Federal Reserve Chair Janet Yellen wants you to know that a rate increase is possible at the policy-setting committee's Oct. 27-28 gathering. Don't hold your breath.
"Every meeting is a live meeting where the committee can make a decision to move to change our target for the federal funds rate," Yellen said at her press conference Thursday in Washington. "That certainly includes October."
Economists and investors don't view an October move as likely. The chart below shows market expectations for an increase before December have shifted down dramatically. The Septemberists pushed their calls to December or 2016, not October, after the Fed announcement that rates would stay near zero.
Here are three key reasons not to expect the first interest rate increase since 2006 next month.
Global Clouds Take Time to Clear
Yellen highlighted global economic uncertainty during her post-meeting press conference, referencing heightened concerns about China and other emerging market economies that have led to volatility in financial markets.
"While we still expect that the downward pressure on inflation from these factors will fade over time, recent global economic and financial developments are likely to put further downward pressure on inflation in the near term," she said in her opening statement.
Those external risks aren't likely to clear up in the course of the next six weeks.
"The outlook is pretty much unchanged, it really came down to uncertainty, and it's uncertainty about the extent of the slowdown in China and how that might skew risks to our outlook in the U.S.,'' said Aneta Markowska, chief U.S. economist at Societe Generale in New York. "I worry that they might not get that clarity that they want by the October meeting."
Not a "Hawkish Hold"
Ahead of the meeting, many economists expected what they called a "hawkish hold," in which the Fed would keep rates near zero while emphasizing that liftoff was coming. Thursday's statement and press conference did not fulfill that expectation. While 13 of 17 officials still see a rate hike this year, neither Yellen nor their forecasts sent a strong signal that an increase is imminent.

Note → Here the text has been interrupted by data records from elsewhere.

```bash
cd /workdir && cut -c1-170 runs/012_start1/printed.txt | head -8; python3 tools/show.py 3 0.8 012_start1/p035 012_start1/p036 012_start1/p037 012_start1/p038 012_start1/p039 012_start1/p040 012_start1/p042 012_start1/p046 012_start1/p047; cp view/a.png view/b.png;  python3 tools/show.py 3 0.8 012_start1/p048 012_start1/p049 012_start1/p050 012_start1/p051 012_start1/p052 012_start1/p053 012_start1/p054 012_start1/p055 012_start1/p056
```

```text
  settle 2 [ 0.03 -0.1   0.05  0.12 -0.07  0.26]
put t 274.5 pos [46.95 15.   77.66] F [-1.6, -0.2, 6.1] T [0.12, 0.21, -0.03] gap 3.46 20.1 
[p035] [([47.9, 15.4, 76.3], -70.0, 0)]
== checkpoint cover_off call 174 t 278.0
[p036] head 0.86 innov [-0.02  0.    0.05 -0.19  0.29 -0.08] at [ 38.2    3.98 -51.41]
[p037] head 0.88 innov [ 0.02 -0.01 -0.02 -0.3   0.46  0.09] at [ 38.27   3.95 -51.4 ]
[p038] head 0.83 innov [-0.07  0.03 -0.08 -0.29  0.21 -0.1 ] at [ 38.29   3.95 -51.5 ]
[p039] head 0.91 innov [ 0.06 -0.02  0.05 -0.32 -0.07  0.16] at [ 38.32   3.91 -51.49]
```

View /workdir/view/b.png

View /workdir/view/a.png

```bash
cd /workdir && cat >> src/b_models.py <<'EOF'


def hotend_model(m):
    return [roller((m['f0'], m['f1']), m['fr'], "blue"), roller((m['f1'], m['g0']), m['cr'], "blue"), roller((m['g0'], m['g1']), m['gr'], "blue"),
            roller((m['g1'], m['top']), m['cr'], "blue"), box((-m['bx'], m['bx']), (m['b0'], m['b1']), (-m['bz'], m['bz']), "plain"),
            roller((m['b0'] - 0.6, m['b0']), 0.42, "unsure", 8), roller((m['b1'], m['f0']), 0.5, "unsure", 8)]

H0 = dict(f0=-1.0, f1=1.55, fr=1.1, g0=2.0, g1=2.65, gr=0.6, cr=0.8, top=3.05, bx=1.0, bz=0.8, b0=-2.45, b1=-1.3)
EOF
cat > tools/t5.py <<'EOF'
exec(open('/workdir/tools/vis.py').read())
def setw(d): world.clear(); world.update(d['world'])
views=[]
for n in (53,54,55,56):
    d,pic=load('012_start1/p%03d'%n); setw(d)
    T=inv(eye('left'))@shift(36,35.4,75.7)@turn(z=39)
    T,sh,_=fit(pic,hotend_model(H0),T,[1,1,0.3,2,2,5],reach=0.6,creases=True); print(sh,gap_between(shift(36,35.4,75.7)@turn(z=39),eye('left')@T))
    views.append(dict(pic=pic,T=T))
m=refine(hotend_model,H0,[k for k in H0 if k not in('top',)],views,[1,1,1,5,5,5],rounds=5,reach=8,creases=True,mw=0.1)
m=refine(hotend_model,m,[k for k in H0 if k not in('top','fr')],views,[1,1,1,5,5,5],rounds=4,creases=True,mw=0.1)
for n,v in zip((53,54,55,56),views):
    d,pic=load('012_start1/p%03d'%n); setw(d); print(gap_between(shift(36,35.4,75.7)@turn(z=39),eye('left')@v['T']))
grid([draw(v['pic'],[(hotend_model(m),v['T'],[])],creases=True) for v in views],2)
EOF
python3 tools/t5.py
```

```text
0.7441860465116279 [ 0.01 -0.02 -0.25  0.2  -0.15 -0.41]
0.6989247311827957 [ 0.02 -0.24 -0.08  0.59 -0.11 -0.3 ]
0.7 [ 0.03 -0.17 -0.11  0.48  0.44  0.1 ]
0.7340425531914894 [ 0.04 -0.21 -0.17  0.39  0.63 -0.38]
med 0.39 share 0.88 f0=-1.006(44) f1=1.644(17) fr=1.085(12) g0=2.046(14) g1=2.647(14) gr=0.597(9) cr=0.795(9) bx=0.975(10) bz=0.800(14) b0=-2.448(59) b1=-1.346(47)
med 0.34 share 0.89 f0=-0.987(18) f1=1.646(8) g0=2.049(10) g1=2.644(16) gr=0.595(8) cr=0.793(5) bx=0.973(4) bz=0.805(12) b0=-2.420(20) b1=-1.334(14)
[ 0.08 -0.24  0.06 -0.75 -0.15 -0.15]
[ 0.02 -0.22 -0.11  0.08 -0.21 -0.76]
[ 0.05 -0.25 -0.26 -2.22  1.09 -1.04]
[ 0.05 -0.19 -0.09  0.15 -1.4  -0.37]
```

"The tone of the statement itself was clearly dovish, Yellen's press conference was dovish, the tone of the'' Fed's economic projections "was dovish," said Millan Mulraine, deputy head of U.S. research and strategy at TD Securities in New York. Mulraine says he thought that October wasn't a realistic option going into the meeting and maintains that view, and TD expects the Fed to hold off until next year.
Stephen Stanley, chief economist at Amherst Pierpont Securities, notes in a report to clients that the Federal Open Market Committee's reasons for holding -- worries over the growth and inflation implications of market turmoil and a slowdown abroad -- were concerns that will be resolved only with time. "Based on my interpretation of the FOMC statement, I do not see much of a chance of a move in October," wrote Stanley, who had projected September.
"That pushes off the prospects for liftoff until at least December."
The Press Conference Problem
The Fed only holds press conferences every other meeting, and the next one is scheduled for December. That said, they've tested a teleconference option that allows them to call a conference at any time, and theoretically that's what they'd do if liftoff occurred in a gap month. Still, some economists think the Fed is biased toward a meeting with pre-scheduled conferences.
The Committee would need to announce an impromptu press conference in the statement announcing the rate hike itself, because doing so earlier would lead the market to conclude that an increase is coming without providing an explanation, Goldman Sachs Group Inc. economists Zach Pandl and Jan Hatzius wrote in a note following this week's meeting. "This all seems too sudden and dramatic for a committee that, we think, would like the first hike to be as unexciting as possible."